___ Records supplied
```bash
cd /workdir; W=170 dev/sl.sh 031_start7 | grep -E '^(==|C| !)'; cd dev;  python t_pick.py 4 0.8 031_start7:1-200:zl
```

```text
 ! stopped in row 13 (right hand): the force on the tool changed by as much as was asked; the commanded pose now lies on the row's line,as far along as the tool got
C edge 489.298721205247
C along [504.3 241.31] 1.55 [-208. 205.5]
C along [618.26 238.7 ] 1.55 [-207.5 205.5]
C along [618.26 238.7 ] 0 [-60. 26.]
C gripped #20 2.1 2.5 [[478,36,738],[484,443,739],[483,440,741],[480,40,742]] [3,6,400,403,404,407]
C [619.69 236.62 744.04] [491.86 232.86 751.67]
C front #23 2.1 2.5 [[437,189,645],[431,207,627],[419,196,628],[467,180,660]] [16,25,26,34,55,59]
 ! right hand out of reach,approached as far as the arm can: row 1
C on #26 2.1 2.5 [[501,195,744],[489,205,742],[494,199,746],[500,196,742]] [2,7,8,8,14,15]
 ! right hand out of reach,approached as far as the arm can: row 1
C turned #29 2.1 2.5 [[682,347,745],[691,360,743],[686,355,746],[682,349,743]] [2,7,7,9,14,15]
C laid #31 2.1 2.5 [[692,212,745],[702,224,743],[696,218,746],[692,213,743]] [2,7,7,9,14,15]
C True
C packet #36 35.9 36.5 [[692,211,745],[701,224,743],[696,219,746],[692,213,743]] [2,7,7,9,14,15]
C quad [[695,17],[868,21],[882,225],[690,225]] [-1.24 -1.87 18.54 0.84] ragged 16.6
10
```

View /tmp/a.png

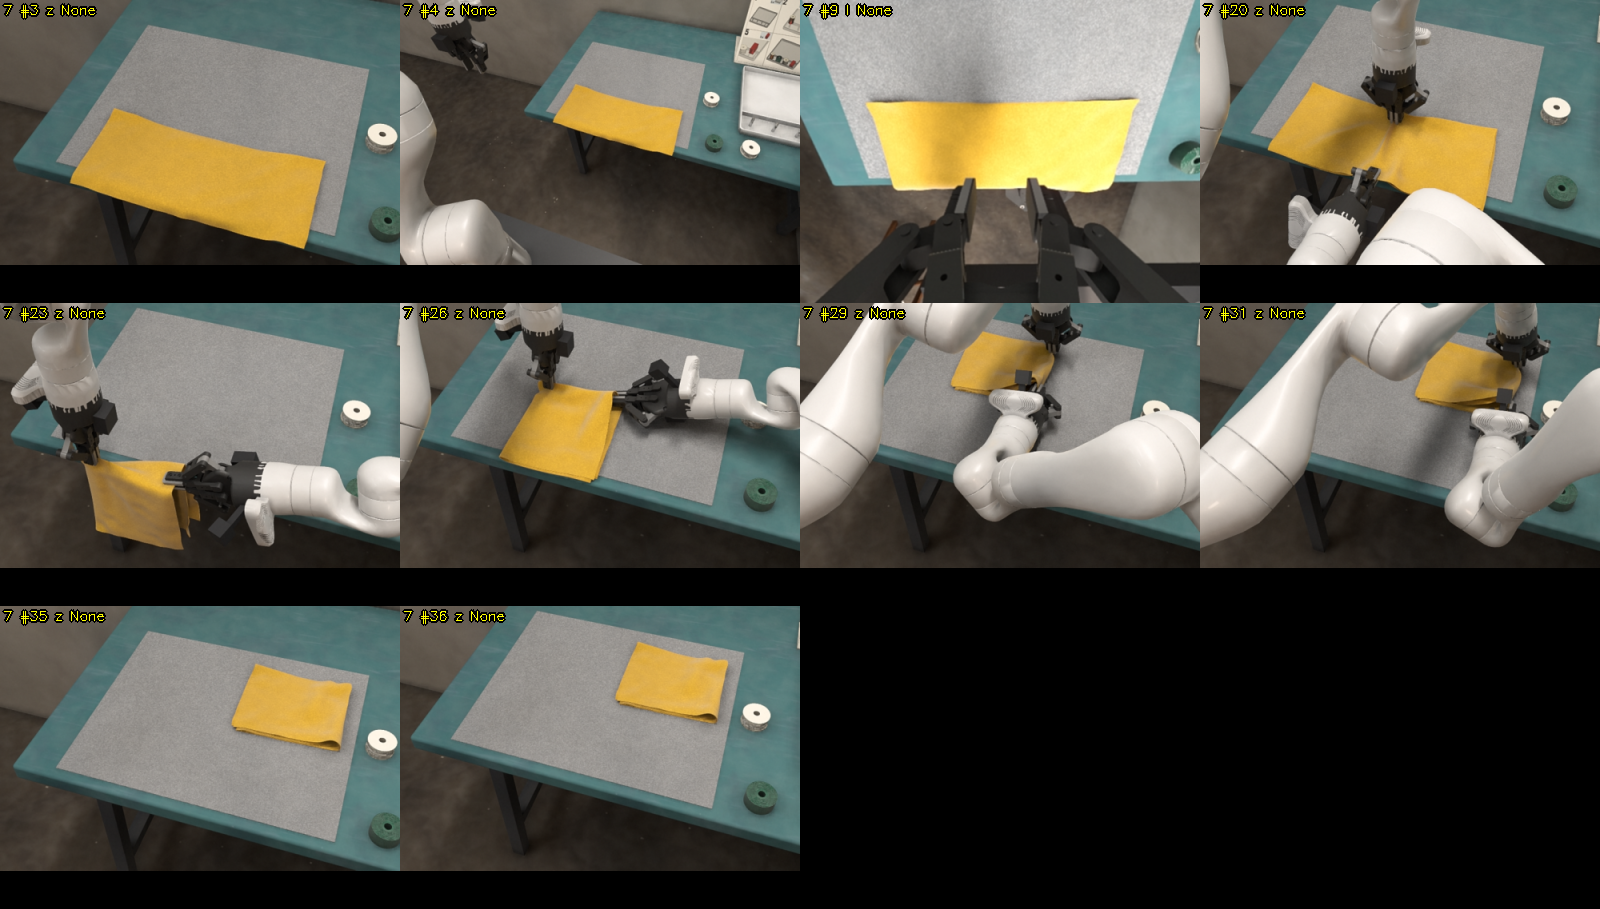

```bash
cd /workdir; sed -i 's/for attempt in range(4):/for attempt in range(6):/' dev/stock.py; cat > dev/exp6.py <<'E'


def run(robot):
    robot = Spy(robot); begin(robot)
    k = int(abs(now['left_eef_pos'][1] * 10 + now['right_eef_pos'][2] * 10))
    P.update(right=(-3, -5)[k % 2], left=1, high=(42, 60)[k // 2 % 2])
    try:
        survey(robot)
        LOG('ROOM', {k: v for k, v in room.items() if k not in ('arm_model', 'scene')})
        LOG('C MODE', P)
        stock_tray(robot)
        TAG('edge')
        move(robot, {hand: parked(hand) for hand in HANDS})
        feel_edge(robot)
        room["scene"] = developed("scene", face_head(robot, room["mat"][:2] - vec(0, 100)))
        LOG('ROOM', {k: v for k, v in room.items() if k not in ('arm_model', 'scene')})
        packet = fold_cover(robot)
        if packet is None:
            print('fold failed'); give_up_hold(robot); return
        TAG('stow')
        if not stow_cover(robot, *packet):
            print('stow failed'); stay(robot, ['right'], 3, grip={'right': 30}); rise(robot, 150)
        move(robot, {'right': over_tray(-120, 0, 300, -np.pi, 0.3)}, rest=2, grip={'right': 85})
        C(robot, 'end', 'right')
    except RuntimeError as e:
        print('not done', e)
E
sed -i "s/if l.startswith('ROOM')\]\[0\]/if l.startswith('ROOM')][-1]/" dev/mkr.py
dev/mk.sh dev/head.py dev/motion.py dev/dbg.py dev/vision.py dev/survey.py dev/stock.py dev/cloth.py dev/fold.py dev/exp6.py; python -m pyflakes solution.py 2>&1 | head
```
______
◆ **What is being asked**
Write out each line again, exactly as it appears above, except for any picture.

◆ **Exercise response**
```bash
cd /workdir; W=170 dev/sl.sh 031_start7 | grep -E '^(==|C| !)'; cd dev;  python t_pick.py 4 0.8 031_start7:1-200:zl
```

```text
 ! stopped in row 13 (right hand): the force on the tool changed by as much as was asked; the commanded pose now lies on the row's line,as far along as the tool got
C edge 489.298721205247
C along [504.3 241.31] 1.55 [-208. 205.5]
C along [618.26 238.7 ] 1.55 [-207.5 205.5]
C along [618.26 238.7 ] 0 [-60. 26.]
C gripped #20 2.1 2.5 [[478,36,738],[484,443,739],[483,440,741],[480,40,742]] [3,6,400,403,404,407]
C [619.69 236.62 744.04] [491.86 232.86 751.67]
C front #23 2.1 2.5 [[437,189,645],[431,207,627],[419,196,628],[467,180,660]] [16,25,26,34,55,59]
 ! right hand out of reach,approached as far as the arm can: row 1
C on #26 2.1 2.5 [[501,195,744],[489,205,742],[494,199,746],[500,196,742]] [2,7,8,8,14,15]
 ! right hand out of reach,approached as far as the arm can: row 1
C turned #29 2.1 2.5 [[682,347,745],[691,360,743],[686,355,746],[682,349,743]] [2,7,7,9,14,15]
C laid #31 2.1 2.5 [[692,212,745],[702,224,743],[696,218,746],[692,213,743]] [2,7,7,9,14,15]
C True
C packet #36 35.9 36.5 [[692,211,745],[701,224,743],[696,219,746],[692,213,743]] [2,7,7,9,14,15]
C quad [[695,17],[868,21],[882,225],[690,225]] [-1.24 -1.87 18.54 0.84] ragged 16.6
10
```

View /tmp/a.png


```bash
cd /workdir; sed -i 's/for attempt in range(4):/for attempt in range(6):/' dev/stock.py; cat > dev/exp6.py <<'E'


def run(robot):
    robot = Spy(robot); begin(robot)
    k = int(abs(now['left_eef_pos'][1] * 10 + now['right_eef_pos'][2] * 10))
    P.update(right=(-3, -5)[k % 2], left=1, high=(42, 60)[k // 2 % 2])
    try:
        survey(robot)
        LOG('ROOM', {k: v for k, v in room.items() if k not in ('arm_model', 'scene')})
        LOG('C MODE', P)
        stock_tray(robot)
        TAG('edge')
        move(robot, {hand: parked(hand) for hand in HANDS})
        feel_edge(robot)
        room["scene"] = developed("scene", face_head(robot, room["mat"][:2] - vec(0, 100)))
        LOG('ROOM', {k: v for k, v in room.items() if k not in ('arm_model', 'scene')})
        packet = fold_cover(robot)
        if packet is None:
            print('fold failed'); give_up_hold(robot); return
        TAG('stow')
        if not stow_cover(robot, *packet):
            print('stow failed'); stay(robot, ['right'], 3, grip={'right': 30}); rise(robot, 150)
        move(robot, {'right': over_tray(-120, 0, 300, -np.pi, 0.3)}, rest=2, grip={'right': 85})
        C(robot, 'end', 'right')
    except RuntimeError as e:
        print('not done', e)
E
sed -i "s/if l.startswith('ROOM')\]\[0\]/if l.startswith('ROOM')][-1]/" dev/mkr.py
dev/mk.sh dev/head.py dev/motion.py dev/dbg.py dev/vision.py dev/survey.py dev/stock.py dev/cloth.py dev/fold.py dev/exp6.py; python -m pyflakes solution.py 2>&1 | head
```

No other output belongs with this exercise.